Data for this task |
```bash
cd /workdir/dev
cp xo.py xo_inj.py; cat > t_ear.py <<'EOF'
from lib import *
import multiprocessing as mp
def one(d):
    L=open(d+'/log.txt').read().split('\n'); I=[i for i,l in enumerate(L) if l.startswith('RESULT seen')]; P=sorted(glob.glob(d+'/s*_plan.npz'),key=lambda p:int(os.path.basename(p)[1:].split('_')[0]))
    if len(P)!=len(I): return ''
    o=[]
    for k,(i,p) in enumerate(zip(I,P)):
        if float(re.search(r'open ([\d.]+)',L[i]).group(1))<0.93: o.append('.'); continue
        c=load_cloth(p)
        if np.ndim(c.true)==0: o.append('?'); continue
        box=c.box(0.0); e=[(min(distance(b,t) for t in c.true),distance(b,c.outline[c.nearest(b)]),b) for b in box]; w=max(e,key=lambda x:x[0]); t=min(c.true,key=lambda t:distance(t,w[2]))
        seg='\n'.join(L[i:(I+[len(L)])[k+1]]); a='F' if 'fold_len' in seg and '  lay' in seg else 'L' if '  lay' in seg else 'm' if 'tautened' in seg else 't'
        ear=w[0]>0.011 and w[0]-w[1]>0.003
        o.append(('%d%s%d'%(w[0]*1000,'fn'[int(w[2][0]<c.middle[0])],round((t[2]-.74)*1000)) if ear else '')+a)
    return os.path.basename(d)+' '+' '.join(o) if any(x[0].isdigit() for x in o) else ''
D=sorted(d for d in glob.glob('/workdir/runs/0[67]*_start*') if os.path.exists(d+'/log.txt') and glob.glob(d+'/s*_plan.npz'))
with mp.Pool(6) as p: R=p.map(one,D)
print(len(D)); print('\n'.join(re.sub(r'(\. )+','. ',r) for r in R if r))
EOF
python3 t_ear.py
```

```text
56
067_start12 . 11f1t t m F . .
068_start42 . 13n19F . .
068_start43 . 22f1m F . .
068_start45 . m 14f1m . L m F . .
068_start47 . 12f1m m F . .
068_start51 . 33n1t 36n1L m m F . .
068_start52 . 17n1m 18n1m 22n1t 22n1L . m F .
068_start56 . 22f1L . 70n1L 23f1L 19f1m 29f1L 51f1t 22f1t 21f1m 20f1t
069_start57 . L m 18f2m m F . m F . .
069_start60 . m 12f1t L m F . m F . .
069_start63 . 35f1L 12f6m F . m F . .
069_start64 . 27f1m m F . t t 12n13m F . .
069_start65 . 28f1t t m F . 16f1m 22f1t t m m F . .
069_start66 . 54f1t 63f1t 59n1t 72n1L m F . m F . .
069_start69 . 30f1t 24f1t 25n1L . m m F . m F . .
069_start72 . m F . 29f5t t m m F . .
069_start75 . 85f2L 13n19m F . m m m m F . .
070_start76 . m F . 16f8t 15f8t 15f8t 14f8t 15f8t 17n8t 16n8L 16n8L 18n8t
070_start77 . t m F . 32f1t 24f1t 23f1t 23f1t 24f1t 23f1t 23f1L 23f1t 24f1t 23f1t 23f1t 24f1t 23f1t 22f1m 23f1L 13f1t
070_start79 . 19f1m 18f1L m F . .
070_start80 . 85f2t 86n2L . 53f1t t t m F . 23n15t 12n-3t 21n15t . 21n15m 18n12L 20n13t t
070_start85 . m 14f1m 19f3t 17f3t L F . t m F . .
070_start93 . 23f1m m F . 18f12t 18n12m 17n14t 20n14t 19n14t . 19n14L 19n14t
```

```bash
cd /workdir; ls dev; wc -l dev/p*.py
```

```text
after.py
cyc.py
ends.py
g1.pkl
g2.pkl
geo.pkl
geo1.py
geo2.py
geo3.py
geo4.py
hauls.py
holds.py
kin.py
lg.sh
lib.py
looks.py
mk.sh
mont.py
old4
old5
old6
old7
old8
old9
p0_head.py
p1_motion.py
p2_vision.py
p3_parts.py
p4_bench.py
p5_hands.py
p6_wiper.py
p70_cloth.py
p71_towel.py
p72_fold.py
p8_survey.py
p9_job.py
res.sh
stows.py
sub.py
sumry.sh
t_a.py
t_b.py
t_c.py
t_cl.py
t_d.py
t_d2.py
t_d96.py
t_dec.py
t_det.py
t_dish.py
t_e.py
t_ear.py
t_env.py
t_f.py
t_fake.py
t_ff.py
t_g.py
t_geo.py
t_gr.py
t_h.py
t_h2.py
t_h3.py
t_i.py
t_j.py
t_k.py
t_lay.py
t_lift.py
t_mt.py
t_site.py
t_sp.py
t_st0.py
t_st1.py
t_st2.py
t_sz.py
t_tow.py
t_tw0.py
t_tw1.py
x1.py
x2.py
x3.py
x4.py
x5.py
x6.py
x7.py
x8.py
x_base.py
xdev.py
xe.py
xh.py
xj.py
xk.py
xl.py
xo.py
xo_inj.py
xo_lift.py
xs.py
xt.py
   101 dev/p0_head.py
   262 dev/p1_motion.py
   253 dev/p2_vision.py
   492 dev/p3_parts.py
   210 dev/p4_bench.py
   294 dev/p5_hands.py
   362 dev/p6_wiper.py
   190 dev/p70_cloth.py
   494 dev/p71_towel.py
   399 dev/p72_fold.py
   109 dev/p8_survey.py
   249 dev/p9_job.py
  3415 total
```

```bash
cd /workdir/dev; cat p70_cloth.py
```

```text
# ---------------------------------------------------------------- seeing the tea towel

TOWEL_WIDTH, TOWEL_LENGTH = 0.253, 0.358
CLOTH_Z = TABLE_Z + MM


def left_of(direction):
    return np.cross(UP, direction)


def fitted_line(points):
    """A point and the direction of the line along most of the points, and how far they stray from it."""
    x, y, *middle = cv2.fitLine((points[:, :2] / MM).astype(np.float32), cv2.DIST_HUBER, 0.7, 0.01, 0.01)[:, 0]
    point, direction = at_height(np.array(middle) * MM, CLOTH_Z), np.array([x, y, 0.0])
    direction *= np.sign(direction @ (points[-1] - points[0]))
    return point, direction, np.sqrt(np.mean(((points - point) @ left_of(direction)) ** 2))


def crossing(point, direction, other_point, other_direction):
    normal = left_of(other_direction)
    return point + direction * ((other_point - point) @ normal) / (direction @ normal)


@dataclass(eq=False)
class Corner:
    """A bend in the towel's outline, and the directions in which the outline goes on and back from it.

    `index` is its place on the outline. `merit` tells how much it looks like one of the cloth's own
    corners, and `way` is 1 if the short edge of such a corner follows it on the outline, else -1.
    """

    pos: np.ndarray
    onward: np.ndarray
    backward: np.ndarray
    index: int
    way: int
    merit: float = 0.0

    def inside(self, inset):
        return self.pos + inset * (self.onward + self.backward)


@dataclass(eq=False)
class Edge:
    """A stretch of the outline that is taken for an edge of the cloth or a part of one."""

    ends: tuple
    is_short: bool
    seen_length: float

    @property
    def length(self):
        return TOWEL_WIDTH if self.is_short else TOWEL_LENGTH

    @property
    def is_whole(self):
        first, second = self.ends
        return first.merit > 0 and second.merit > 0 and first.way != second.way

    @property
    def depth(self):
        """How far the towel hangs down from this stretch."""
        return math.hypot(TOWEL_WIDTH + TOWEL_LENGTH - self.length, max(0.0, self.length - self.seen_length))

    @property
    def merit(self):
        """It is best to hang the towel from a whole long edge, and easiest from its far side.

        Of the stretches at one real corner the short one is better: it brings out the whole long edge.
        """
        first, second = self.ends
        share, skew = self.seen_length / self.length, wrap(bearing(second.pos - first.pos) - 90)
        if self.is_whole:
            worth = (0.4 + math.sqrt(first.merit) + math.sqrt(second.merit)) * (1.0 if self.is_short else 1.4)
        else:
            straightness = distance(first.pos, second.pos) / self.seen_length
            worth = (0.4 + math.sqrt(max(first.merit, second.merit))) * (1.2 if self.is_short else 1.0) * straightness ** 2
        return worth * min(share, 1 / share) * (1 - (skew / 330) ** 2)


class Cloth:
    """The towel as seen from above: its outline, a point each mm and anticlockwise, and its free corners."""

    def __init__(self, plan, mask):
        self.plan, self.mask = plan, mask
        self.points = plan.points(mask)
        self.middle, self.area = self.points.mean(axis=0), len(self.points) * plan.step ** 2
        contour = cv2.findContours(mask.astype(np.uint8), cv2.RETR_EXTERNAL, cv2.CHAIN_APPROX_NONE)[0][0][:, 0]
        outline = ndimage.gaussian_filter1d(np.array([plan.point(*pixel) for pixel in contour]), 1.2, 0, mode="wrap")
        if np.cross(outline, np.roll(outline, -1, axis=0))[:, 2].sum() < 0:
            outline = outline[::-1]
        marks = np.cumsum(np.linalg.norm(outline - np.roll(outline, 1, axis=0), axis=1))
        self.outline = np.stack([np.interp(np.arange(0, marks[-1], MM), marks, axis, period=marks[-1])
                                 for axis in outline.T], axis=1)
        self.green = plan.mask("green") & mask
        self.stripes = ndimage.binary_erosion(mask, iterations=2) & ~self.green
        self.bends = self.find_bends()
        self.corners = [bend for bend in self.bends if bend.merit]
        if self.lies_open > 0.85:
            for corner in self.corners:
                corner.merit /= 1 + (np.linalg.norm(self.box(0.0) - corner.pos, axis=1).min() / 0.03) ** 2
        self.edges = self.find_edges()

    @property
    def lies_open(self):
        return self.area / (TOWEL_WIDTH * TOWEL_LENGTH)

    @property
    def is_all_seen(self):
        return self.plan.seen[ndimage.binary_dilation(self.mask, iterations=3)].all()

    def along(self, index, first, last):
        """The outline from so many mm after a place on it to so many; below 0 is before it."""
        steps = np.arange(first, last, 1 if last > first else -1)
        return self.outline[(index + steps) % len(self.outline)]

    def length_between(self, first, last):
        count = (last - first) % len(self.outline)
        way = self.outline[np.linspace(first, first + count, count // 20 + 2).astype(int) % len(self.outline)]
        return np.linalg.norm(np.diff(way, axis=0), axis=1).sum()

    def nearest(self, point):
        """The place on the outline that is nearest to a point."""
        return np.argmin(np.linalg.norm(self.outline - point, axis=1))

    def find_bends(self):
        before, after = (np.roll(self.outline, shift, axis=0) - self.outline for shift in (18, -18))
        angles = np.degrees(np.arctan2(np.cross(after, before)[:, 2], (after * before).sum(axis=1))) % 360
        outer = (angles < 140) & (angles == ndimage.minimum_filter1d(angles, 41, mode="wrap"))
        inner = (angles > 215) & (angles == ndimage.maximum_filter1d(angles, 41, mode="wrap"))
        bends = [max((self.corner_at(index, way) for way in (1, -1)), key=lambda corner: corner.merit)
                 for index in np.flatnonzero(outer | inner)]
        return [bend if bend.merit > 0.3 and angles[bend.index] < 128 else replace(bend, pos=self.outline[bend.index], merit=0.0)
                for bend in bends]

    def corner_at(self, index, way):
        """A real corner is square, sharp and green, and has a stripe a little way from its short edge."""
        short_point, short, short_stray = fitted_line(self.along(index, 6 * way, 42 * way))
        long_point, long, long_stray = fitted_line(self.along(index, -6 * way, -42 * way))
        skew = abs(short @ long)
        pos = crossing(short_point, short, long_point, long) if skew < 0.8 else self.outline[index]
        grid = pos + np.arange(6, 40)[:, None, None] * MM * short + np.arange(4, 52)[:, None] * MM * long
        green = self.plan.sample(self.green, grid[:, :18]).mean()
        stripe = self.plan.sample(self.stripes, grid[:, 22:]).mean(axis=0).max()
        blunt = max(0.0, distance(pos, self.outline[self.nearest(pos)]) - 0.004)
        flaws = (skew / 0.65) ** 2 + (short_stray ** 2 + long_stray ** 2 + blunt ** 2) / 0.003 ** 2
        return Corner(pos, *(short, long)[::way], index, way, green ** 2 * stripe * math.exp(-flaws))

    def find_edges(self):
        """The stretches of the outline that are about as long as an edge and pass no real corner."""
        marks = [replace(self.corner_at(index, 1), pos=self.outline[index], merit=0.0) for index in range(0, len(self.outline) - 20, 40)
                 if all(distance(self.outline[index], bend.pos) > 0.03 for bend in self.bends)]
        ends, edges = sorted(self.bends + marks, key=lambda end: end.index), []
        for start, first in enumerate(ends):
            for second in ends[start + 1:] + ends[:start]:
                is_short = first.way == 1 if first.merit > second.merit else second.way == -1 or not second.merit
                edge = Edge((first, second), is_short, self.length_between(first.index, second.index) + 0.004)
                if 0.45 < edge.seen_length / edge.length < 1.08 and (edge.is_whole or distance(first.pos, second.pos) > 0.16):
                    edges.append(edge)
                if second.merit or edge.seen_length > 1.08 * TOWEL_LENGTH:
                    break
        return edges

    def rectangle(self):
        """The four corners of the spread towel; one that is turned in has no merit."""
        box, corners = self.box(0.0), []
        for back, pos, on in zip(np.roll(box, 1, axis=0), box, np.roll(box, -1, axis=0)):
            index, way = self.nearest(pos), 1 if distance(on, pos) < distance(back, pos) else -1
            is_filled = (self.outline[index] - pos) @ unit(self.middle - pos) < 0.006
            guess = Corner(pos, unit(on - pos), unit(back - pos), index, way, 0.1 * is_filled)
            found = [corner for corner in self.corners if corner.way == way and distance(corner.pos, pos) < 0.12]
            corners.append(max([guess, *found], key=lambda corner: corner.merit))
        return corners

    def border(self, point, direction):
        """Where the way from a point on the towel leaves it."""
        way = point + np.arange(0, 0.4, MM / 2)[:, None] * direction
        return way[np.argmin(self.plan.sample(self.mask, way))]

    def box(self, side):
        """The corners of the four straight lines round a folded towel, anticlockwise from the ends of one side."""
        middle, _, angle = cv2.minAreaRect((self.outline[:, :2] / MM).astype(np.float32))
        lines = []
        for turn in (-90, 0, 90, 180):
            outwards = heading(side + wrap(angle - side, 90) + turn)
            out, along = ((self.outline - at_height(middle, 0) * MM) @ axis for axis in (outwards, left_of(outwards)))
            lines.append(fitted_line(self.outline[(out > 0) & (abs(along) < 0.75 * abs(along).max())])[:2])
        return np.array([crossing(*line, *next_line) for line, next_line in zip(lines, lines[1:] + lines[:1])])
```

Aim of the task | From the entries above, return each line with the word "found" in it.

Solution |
            found = [corner for corner in self.corners if corner.way == way and distance(corner.pos, pos) < 0.12]
            corners.append(max([guess, *found], key=lambda corner: corner.merit))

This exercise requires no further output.